Those servers probably couldn’t handle this game though, because this is WoW classic, not the 1.12 client, which is completely different.
It’s not a money issue, it’s an issue of how the millions upon millions of lines of code are structured to optimize and accomodate for other things than large scale pvp, because classic is based on the legion client.
This was not the reason I was given in a ticket, in the ticket they stated it was ISP exchanges just before reaching blizzard that get flooded with traffic in large scale PvP battles and we get packet loss. The same issue happens in retail in the battle for nazjatar.
Not sure how to resolve but they need to make a plan.
If you say so, it must be true.

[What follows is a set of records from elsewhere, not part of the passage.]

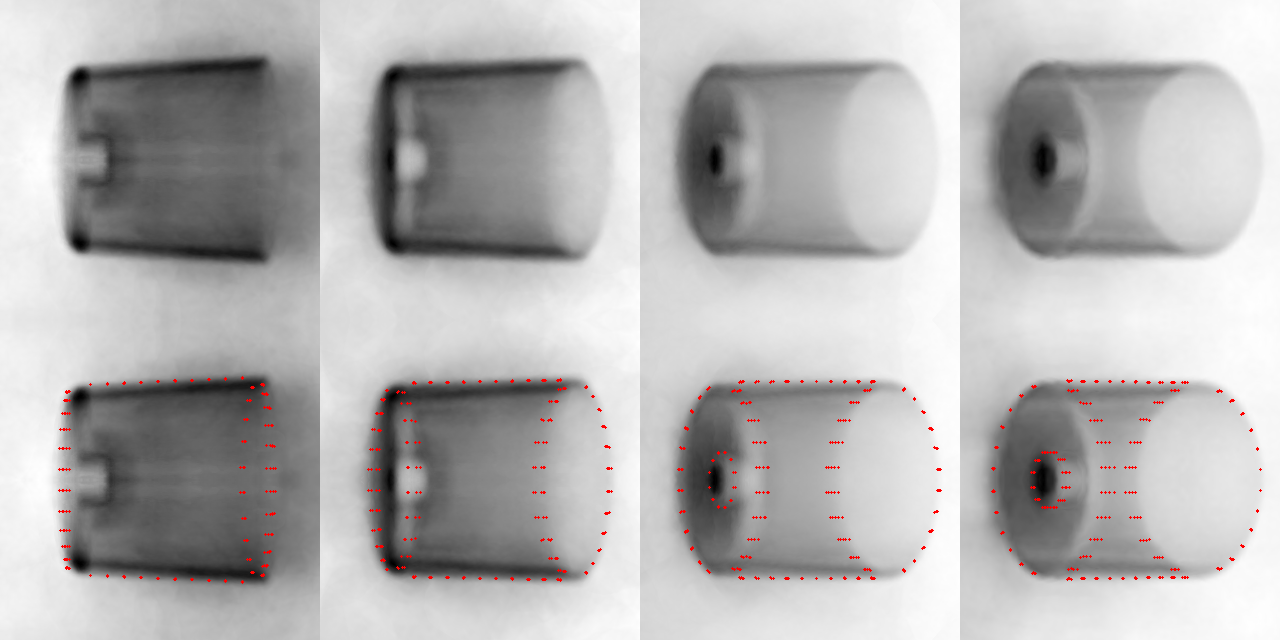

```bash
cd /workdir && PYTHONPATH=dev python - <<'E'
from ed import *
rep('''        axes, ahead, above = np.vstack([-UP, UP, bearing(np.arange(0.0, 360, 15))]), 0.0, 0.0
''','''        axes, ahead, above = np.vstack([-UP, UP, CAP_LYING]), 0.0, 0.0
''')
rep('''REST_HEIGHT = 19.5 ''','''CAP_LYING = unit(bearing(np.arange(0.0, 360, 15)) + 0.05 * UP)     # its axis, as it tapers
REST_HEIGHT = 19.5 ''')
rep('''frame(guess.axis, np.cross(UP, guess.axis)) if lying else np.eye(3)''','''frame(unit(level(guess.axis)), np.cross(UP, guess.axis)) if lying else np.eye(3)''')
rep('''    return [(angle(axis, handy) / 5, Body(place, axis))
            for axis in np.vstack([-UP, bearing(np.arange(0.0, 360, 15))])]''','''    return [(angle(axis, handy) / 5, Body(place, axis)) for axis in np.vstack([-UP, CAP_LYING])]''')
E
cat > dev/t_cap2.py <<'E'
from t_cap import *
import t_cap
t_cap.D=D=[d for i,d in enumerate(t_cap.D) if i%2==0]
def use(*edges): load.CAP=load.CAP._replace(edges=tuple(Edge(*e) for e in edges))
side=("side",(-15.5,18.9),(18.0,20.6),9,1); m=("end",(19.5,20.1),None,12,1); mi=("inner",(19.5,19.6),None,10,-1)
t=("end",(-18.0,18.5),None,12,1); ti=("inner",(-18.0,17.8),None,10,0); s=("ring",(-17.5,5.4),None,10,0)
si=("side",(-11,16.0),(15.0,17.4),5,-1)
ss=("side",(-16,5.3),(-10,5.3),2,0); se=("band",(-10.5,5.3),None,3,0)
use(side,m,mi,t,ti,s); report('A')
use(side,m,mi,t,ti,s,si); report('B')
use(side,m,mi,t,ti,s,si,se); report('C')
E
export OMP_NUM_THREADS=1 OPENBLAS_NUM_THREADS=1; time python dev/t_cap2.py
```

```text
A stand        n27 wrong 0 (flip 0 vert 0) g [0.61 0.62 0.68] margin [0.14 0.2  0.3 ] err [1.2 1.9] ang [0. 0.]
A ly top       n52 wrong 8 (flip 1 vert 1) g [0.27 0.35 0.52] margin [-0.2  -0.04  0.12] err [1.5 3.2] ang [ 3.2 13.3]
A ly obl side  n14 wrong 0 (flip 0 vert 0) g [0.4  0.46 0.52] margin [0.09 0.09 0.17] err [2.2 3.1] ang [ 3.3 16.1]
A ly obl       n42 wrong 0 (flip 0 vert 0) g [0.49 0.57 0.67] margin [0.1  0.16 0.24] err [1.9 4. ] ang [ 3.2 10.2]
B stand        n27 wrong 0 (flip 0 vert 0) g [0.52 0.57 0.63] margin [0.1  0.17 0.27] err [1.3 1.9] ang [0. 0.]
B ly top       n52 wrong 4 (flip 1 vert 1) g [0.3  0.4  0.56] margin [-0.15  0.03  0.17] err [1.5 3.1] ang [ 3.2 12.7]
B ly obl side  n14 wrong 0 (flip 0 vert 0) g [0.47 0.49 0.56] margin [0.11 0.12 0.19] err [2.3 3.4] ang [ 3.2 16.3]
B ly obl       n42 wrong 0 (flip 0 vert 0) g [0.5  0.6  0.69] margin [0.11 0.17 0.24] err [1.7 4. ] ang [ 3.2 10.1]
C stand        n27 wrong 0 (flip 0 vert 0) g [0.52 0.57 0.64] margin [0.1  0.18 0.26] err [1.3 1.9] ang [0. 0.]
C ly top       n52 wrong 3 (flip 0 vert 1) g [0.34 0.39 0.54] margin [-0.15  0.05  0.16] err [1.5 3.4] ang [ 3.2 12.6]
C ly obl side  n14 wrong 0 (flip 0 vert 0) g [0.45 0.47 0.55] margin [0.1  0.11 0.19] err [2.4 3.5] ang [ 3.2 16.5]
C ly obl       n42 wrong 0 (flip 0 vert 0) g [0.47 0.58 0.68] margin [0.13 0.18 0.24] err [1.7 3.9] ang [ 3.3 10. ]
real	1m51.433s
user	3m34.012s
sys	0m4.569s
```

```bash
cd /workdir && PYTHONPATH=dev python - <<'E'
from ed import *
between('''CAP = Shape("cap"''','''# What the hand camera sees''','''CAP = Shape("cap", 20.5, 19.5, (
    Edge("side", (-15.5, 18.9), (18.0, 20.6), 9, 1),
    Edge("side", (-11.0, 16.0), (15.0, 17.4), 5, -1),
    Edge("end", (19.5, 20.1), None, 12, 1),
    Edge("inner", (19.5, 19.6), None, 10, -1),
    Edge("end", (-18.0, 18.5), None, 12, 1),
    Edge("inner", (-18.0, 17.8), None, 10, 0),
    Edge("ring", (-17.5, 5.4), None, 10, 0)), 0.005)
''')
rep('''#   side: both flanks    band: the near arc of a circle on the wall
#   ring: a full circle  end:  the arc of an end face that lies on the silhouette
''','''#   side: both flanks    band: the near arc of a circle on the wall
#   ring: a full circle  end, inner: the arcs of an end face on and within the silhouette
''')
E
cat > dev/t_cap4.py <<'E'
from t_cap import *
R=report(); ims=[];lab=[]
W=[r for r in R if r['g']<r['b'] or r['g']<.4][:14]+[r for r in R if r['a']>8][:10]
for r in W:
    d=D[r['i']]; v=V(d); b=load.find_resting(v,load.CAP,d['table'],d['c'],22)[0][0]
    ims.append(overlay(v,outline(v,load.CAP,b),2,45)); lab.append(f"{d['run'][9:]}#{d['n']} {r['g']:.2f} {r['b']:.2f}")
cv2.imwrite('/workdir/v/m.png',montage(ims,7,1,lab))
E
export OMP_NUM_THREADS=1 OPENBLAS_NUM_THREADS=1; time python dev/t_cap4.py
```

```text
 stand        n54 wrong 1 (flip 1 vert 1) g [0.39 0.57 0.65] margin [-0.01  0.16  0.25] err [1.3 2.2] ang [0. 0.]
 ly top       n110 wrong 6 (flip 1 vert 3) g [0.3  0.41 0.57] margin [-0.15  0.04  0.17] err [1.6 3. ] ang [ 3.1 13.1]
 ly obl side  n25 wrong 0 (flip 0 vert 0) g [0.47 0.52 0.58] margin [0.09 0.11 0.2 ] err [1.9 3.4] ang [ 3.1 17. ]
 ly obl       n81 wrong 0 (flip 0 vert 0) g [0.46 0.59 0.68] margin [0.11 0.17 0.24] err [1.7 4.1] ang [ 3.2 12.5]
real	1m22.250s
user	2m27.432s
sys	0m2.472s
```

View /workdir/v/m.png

Also, maybe, just hinting the problem can be caused by using virtual machines, because it’s cheaper, which is also, you know, a money issue.
Can’t really do that though, they want to have things like battle.net integration, layering, color blind mode, etc., not to mention all the bugs and exploitable code they’ve fixed since using that client, and all the optimization.
Because catering to the 0.0000001% of the pop that is color blind is more important than having a working product. Also color blind is litteraly just a client side shader, so a trivial issue to implement. High pop was fixed in another way on nost servers. Battlenet integration is a joke. Oh and classic wow has had more bugs and dupes that nost core currently has
The one point i will admit classic does better is dynamic memory writing, which makes injection bots almost impossible to work, but cheaters just use color bots now so its w/e
It is always a money issue one way or the other. Either they need to spend money on hardware or they need to spend money hiring competent personnel… or both. What you are trying to do is pretend that this is somehow completely impossible to solve. If that is the case then Blizzard should admit it and advice players to look elsewhere for an MMO to play.
They could probably do what people are asking for, but they’d likely have to delay the release until 2021 or 2022, and I’m guessing most people prefer what we have to that.
Every wonder why some old games don’t work on Windows10?
If your base which is battle.net, layers, server specs amongst other aspects aren’t compatible with your client (in this case Nost’s vanilla) then you reverse engineer the client that does, aka Legion. The issue is you pick up that clients issues, the upside is you don’t spend a few years creating a whole new client.